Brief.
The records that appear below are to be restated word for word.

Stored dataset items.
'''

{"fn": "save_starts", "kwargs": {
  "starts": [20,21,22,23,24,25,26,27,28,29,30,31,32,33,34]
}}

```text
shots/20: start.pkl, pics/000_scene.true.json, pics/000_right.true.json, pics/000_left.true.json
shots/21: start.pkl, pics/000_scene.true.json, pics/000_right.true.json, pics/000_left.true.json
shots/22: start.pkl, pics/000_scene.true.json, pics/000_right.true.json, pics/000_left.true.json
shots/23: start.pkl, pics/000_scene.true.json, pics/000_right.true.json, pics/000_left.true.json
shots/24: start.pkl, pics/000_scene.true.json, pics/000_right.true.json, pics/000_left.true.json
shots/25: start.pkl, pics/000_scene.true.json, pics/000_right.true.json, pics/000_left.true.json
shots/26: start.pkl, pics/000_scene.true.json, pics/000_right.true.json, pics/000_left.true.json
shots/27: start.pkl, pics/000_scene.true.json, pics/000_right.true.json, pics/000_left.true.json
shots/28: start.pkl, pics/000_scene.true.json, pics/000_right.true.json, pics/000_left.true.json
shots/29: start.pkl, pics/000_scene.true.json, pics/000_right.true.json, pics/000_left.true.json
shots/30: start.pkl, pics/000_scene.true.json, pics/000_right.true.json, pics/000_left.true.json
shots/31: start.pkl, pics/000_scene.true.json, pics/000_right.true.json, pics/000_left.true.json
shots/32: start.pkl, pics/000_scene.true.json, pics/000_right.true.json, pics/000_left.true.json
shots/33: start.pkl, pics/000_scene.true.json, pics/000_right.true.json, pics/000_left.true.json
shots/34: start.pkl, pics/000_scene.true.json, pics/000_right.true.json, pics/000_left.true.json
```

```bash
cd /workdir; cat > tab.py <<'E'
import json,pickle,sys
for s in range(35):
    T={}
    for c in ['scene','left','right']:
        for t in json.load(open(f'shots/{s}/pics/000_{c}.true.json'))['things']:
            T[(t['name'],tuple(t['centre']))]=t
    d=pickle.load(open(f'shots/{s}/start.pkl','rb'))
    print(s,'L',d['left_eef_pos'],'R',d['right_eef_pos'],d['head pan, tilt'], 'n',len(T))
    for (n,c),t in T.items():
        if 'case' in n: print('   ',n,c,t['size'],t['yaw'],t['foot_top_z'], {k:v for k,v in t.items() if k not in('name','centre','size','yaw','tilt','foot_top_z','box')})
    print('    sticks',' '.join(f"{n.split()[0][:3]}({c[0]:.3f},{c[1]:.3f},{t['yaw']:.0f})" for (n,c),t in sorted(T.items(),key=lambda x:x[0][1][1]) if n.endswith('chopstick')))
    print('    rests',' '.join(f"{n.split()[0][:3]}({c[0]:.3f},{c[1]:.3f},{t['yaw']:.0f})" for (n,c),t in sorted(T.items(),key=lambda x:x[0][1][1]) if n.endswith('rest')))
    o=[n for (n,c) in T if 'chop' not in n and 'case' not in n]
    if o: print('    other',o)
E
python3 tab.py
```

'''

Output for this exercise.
{"fn": "save_starts", "kwargs": {
  "starts": [20,21,22,23,24,25,26,27,28,29,30,31,32,33,34]
}}

```text
shots/20: start.pkl, pics/000_scene.true.json, pics/000_right.true.json, pics/000_left.true.json
shots/21: start.pkl, pics/000_scene.true.json, pics/000_right.true.json, pics/000_left.true.json
shots/22: start.pkl, pics/000_scene.true.json, pics/000_right.true.json, pics/000_left.true.json
shots/23: start.pkl, pics/000_scene.true.json, pics/000_right.true.json, pics/000_left.true.json
shots/24: start.pkl, pics/000_scene.true.json, pics/000_right.true.json, pics/000_left.true.json
shots/25: start.pkl, pics/000_scene.true.json, pics/000_right.true.json, pics/000_left.true.json
shots/26: start.pkl, pics/000_scene.true.json, pics/000_right.true.json, pics/000_left.true.json
shots/27: start.pkl, pics/000_scene.true.json, pics/000_right.true.json, pics/000_left.true.json
shots/28: start.pkl, pics/000_scene.true.json, pics/000_right.true.json, pics/000_left.true.json
shots/29: start.pkl, pics/000_scene.true.json, pics/000_right.true.json, pics/000_left.true.json
shots/30: start.pkl, pics/000_scene.true.json, pics/000_right.true.json, pics/000_left.true.json
shots/31: start.pkl, pics/000_scene.true.json, pics/000_right.true.json, pics/000_left.true.json
shots/32: start.pkl, pics/000_scene.true.json, pics/000_right.true.json, pics/000_left.true.json
shots/33: start.pkl, pics/000_scene.true.json, pics/000_right.true.json, pics/000_left.true.json
shots/34: start.pkl, pics/000_scene.true.json, pics/000_right.true.json, pics/000_left.true.json
```

```bash
cd /workdir; cat > tab.py <<'E'
import json,pickle,sys
for s in range(35):
    T={}
    for c in ['scene','left','right']:
        for t in json.load(open(f'shots/{s}/pics/000_{c}.true.json'))['things']:
            T[(t['name'],tuple(t['centre']))]=t
    d=pickle.load(open(f'shots/{s}/start.pkl','rb'))
    print(s,'L',d['left_eef_pos'],'R',d['right_eef_pos'],d['head pan, tilt'], 'n',len(T))
    for (n,c),t in T.items():
        if 'case' in n: print('   ',n,c,t['size'],t['yaw'],t['foot_top_z'], {k:v for k,v in t.items() if k not in('name','centre','size','yaw','tilt','foot_top_z','box')})
    print('    sticks',' '.join(f"{n.split()[0][:3]}({c[0]:.3f},{c[1]:.3f},{t['yaw']:.0f})" for (n,c),t in sorted(T.items(),key=lambda x:x[0][1][1]) if n.endswith('chopstick')))
    print('    rests',' '.join(f"{n.split()[0][:3]}({c[0]:.3f},{c[1]:.3f},{t['yaw']:.0f})" for (n,c),t in sorted(T.items(),key=lambda x:x[0][1][1]) if n.endswith('rest')))
    o=[n for (n,c) in T if 'chop' not in n and 'case' not in n]
    if o: print('    other',o)
E
python3 tab.py
```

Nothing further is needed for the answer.